Greece and EU finance ministers hit a new impasse late yesterday as creditors accused Athens of failing to compromise despite a looming default next week that risks bouncing it out of the euro.

With EU leaders due in Brussels for a summit being held today in the evening, Greek Prime Minister Alexis Tsipras was set to hold late night talks with representatives of creditor institutions in the hope a deal could be reached.

The Eurogroup of ministers wound up a meeting yesterday evening after little more than an hour because no deal was ready for them to discuss.

“We were prepared to work all night, but we had nothing real to work with,” one euro zone official said. “The loss of trust is becoming extreme ... It is hard to see how we can go on.”

Tsipras had spent hours with European Commission President Jean-Claude Juncker, IMF head Christine Lagarde, European Central Bank chief Mario Draghi and the finance ministers’ chairman Jeroen Dijsselbloem. But by the time Greek Finance Minister Yanis Varoufakis sat down across the street with his 18 counterparts, the negotiations had not produced a draft text.

“It is a negotiation between the institutions and the Greek government,” Finnish Finance Minister Alexander Stubb told reporters. “We have not been able to throw anything back at anyone because there’s nothing on the table.”

Another euro zone official said: “There is less optimism about a deal now than before. The Eurogroup tomorrow may not be the last.” The first official said, however, that without a deal by Saturday to allow a vote in the German Parliament on Monday, Greece could not get the cash to meet a repayment deadline on Tuesday which may place it in default.

Among key unresolved disputes were Greek demands for debt restructuring, which several euro zone ministers rejected, and differences over reforming Greece’s costly pensions system.

German Finance Minister Wolfgang Schaeuble, whose country is the biggest creditor, said preparations for a cash-for-reform agreement had barely advanced. His Austrian colleague was among several to say Greek demands for debt relief were a problem.

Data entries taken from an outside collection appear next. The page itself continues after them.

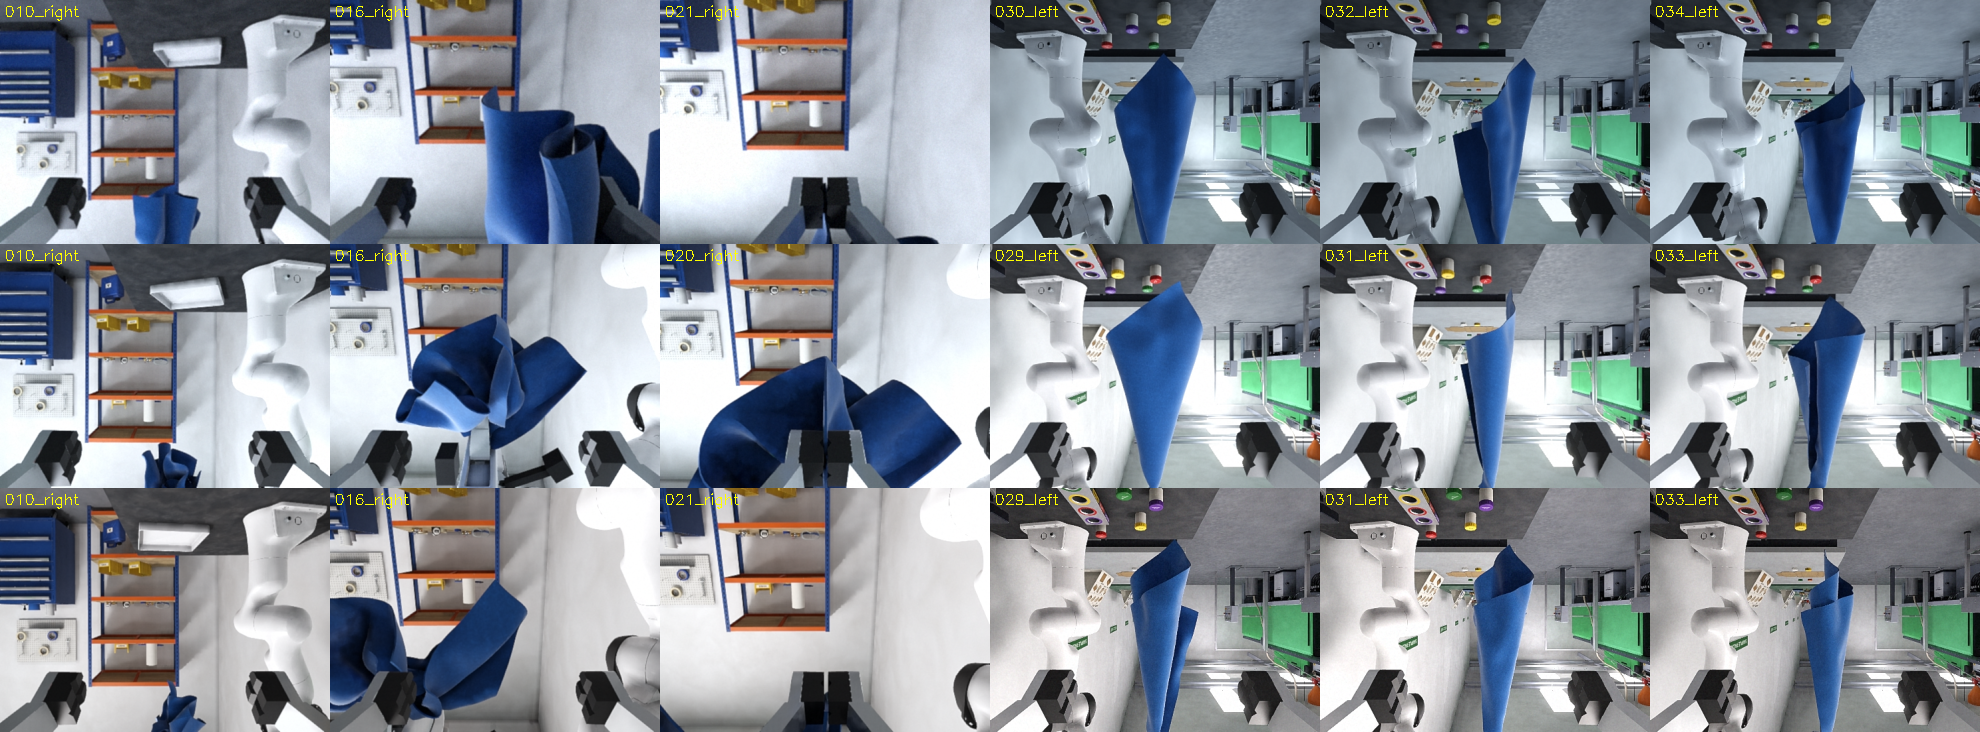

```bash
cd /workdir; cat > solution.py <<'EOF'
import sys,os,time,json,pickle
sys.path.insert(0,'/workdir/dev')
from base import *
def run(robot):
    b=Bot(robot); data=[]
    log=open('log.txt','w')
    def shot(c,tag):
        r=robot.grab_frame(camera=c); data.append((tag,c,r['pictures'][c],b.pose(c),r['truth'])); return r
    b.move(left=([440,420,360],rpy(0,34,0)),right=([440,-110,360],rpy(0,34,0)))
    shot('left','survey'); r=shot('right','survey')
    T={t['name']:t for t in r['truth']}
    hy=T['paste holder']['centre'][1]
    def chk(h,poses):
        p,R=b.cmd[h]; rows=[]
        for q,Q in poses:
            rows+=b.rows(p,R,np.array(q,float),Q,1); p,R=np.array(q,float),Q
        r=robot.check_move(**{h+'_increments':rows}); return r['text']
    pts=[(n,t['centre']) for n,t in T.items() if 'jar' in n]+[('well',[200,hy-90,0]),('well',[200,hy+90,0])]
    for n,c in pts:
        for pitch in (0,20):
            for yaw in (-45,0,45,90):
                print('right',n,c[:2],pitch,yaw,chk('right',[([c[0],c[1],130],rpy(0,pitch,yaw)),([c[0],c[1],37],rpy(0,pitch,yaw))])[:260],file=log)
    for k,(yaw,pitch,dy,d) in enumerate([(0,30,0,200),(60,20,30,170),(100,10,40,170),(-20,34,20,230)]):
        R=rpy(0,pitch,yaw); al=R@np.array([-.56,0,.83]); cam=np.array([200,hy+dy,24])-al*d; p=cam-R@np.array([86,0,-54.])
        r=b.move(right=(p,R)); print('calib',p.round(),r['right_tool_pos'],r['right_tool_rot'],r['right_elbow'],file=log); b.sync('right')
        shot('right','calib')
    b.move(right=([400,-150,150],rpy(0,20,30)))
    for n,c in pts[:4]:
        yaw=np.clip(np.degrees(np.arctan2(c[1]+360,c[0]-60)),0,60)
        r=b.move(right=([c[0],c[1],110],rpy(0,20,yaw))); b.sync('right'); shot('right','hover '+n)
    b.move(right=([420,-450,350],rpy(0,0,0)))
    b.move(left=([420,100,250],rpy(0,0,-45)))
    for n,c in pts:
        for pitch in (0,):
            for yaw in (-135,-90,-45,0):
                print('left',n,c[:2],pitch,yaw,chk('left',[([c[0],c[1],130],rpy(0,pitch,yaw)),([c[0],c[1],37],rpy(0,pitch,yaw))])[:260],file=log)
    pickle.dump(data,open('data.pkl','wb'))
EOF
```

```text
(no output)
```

The loss of trust is becoming extreme – It is hard to see how we can go on

A Greek official said the creditors’ counter-proposals, handed to Athens on Wednesday morning and rapidly leaked on the Internet, were not acceptable as they stood, but Tsipras hoped for an agreement late yesterday or today when all 28 EU leaders arrive for a regular two-day summit. Before leaving Athens, Tsipras attacked the position of “certain” creditors – a swipe at the IMF – as strange since he said they had rejected fiscal measures Athens put forward.

“This odd stance seems to indicate that either there is no interest in an agreement or that special interests are being backed,” the Premier tweeted. Lagarde spelled out her objection to Greek proposals centred on higher taxes to plug a budget gap.

Greek Finance Minister Yanis Varoufakis (left) speaks with unidentified officials at a Eurozone finance ministers emergency meeting in Brussels, Belgium, yesterday. Photo: ReutersGreek Finance Minister Yanis Varoufakis (left) speaks with unidentified officials at a Eurozone finance ministers emergency meeting in Brussels, Belgium, yesterday. Photo: Reuters

“You can’t build a programme just on the promise of improved tax collection, as we have heard for the past five years with very little result,” she told French magazine Challenges.

An EU official said earlier that the exchange of proposals was a normal part of the negotiation. But a Greek official said the lenders’ five-page document – full of crossings–out and underlining in red ink - differed little from their initial June 3 offer and took scant account of Athens’ proposals.

In Athens, State Minister Alekos Flabouraris, considered close to Tsipras, told the ruling Syriza party’s political committee the creditors’ revised list of demands was absurd.

The talks are especially fraught because there is so little time left to reach a deal before Greece has to make a repayment to the IMF on June 30, the day its current bailout expires.

If Greece misses that payment and is declared in default to the IMF, it could trigger a bank run, capital controls and an eventual Greek exit from the eurozone, showing that membership of the currency is not irrevocable as its founders intended.

Among other unresolved issues were labour laws, collective bargaining, public sector wages, opening up closed professions, investment as well as value-added tax and corporate income tax.

Looking tense, Tsipras was driven into European Commission headquarters through an underground garage to avoid the usual arrival statements, and given only a perfunctory handshake by Juncker before plunging into the meeting.

The Greek proposals featured a series of tax hikes on consumption, businesses and the wealthy and higher contributions to pensions to meet budget targets. The IMF wants to see more savings achieved through budget cuts.